Questo accadde nel 1944. Ritornerò sull’argomento in altri capitoli.

CAPITOLO SESTO

Brescia, gennaio 2014

San Gallo ora si presenta come un paese sparso lungo una strada pianeggiante.
Le case, tutte rifatte a nuovo e dotate di servizi igienici interni, non assomigliano più a quelle vecchie case contadine costruite verso la seconda metà del Settecento.
Un lungo porticato sulla facciata al piano terreno, un loggiato al primo piano; all’interno del porticato, sulla destra, c’era la cucina, mentre sulla sinistra la stalla.
Sopra la stalla si trovava il fienile, con un buco di circa ottanta centimetri che collegava la stalla: serviva per far scendere il fieno nella greppia.
All’interno del loggiato c’erano due camere.

Vorrei soffermarmi a descrivere le funzioni del porticato negli anni Trenta e Quaranta, dove ogni giorno arrivavano i personaggi più strani e il nonno sovrintendeva a tutte le operazioni, dando a tutti saggi consigli.
Un lungo tavolato sostenuto da due cavalletti in legno era l’unico arredamento.

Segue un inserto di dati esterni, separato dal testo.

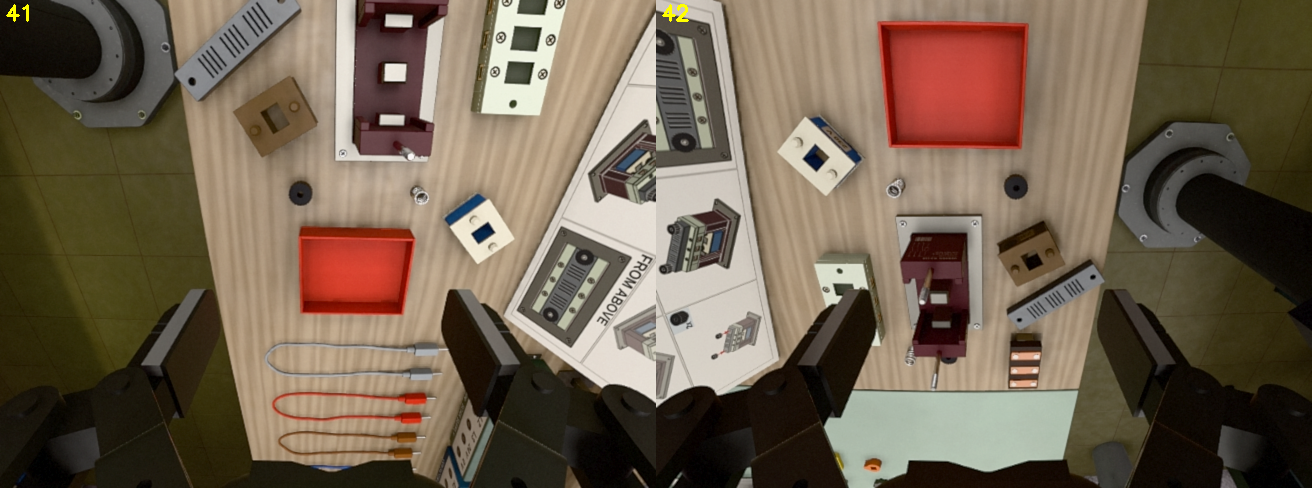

Ma chi erano questi personaggi che passavano o si fermavano sotto questo portico?
Ogni giorno c’era un accattone che cercava la carità: quello del lunedì si riconosceva dal cattivo odore che emanava; quello del mercoledì da come era vestito — giacca a brandelli, pantaloni con pezze di vari colori — e aveva una bisaccia unta e bisunta (chissà cosa conteneva).
Poi arrivava quello del venerdì, con un paio di zoccoli che facevano un rumore dal ritmo particolare, forse per farsi sentire mentre arrivava.


La mia nonna paterna aveva sempre in serbo qualcosa da dare loro: un uovo, un paio di mele o qualche centesimo.
Recitavano sempre una preghiera quando arrivavano sotto il portico.

Periodicamente arrivavano anche i frati cercatori: avevano una bisaccia doppia sulla spalla, dello stesso colore del saio che indossavano. Anche a loro mia nonna donava qualcosa, soprattutto un po’ di noci — forse perché aveva sentito raccontare dal nonno il famoso episodio del “miracolo delle noci” tratto dai Promessi sposi.

Gli altri personaggi che esercitavano su di me un fascino particolare erano coloro che facevano i mestieri più vari.
Il signor Agostino (chissà perché lo chiamavano così) faceva lo straccivendolo: era vestito in modo strano, con le fasce militari alle gambe come i fanti della Prima guerra mondiale, pantaloni unti e bisunti e una giubba militare tutta sbrindellata.
Mangiava tutto ciò che per noi non era commestibile: latte andato a male, mele marce, uccellini con le penne, lardo rancido e altre porcherie.
Tant’è vero che una volta gli venne una dissenteria talmente forte che non fece in tempo a calarsi i pantaloni e fu costretto a lavarli nel ruscello, rimanendo in mutande in un fienile finché non si asciugarono.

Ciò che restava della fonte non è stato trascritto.